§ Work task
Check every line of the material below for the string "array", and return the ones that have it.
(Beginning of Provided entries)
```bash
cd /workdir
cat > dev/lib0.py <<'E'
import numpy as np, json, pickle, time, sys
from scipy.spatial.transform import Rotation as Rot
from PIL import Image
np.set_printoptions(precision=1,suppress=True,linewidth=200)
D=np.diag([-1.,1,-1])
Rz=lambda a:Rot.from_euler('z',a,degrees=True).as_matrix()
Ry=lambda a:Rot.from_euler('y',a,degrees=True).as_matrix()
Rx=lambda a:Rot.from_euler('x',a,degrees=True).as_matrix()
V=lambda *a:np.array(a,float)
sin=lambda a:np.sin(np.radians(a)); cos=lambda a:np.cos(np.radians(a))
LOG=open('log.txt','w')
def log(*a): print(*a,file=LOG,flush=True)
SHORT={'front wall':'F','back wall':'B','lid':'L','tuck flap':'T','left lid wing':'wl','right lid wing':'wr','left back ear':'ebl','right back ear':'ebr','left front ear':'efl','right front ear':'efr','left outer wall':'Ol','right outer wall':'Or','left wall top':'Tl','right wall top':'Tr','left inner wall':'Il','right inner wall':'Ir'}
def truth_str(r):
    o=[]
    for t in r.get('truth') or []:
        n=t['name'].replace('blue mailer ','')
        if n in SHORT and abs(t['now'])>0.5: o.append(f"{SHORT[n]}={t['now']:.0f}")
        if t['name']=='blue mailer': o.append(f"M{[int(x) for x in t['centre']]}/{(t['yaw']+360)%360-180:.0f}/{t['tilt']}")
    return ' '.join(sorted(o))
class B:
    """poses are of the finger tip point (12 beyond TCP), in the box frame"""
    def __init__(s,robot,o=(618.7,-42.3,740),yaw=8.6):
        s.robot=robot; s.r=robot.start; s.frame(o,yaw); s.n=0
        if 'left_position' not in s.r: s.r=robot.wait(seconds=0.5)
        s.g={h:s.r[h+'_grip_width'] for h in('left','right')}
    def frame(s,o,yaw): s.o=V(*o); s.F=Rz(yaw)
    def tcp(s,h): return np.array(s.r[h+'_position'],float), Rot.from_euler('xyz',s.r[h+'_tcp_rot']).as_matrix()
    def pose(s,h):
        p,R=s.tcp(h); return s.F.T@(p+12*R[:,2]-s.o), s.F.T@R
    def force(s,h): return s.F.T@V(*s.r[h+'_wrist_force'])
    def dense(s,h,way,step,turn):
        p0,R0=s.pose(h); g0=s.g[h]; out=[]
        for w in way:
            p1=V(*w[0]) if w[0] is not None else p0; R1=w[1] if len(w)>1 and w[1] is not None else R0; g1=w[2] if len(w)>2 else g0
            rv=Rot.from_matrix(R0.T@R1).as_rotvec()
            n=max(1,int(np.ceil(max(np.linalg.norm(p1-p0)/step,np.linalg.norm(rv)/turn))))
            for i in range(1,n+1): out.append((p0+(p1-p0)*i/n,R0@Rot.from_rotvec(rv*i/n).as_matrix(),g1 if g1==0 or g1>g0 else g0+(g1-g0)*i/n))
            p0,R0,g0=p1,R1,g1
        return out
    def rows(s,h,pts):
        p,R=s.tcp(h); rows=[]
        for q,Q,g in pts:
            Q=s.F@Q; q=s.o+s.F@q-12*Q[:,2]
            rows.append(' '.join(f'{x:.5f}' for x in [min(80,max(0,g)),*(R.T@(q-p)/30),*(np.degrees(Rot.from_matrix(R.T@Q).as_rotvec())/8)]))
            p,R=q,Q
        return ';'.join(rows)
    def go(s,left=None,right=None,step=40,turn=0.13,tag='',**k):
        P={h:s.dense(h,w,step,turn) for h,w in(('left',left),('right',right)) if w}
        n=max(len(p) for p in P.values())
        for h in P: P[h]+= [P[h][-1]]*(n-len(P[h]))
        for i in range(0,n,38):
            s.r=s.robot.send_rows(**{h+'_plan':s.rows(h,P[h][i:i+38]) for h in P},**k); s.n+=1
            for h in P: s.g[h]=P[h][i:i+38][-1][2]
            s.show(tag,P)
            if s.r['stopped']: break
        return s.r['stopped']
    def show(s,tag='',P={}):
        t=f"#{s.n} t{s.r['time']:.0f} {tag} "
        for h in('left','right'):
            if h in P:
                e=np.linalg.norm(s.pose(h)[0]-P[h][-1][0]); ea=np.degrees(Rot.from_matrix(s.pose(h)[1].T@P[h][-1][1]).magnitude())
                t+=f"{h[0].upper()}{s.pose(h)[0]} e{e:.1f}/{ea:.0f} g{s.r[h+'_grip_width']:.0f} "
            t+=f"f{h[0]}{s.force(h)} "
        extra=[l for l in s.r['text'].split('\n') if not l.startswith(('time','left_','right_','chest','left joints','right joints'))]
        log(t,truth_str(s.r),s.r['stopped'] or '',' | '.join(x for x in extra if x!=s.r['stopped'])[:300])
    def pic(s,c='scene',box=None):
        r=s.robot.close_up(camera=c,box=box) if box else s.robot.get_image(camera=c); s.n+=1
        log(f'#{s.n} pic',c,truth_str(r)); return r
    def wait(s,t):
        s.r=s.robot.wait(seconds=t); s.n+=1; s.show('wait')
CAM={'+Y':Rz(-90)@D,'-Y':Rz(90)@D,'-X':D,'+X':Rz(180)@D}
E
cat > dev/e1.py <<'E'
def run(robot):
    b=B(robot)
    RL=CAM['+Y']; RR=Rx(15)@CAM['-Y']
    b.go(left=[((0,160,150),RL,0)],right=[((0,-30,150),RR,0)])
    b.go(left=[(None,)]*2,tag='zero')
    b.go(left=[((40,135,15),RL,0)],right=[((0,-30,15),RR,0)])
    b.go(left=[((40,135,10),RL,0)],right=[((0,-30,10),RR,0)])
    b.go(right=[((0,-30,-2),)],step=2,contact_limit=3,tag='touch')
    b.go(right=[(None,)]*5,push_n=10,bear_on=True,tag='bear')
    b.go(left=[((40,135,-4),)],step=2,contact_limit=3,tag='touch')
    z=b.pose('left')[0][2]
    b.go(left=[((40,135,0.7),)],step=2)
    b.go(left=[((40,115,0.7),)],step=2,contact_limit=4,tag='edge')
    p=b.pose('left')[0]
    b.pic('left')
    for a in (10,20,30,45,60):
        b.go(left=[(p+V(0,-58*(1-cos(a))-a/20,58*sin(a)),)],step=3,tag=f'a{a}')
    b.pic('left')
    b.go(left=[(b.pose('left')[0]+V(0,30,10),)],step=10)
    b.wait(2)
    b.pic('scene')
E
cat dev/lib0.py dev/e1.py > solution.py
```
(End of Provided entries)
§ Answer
V=lambda *a:np.array(a,float)
    def tcp(s,h): return np.array(s.r[h+'_position'],float), Rot.from_euler('xyz',s.r[h+'_tcp_rot']).as_matrix()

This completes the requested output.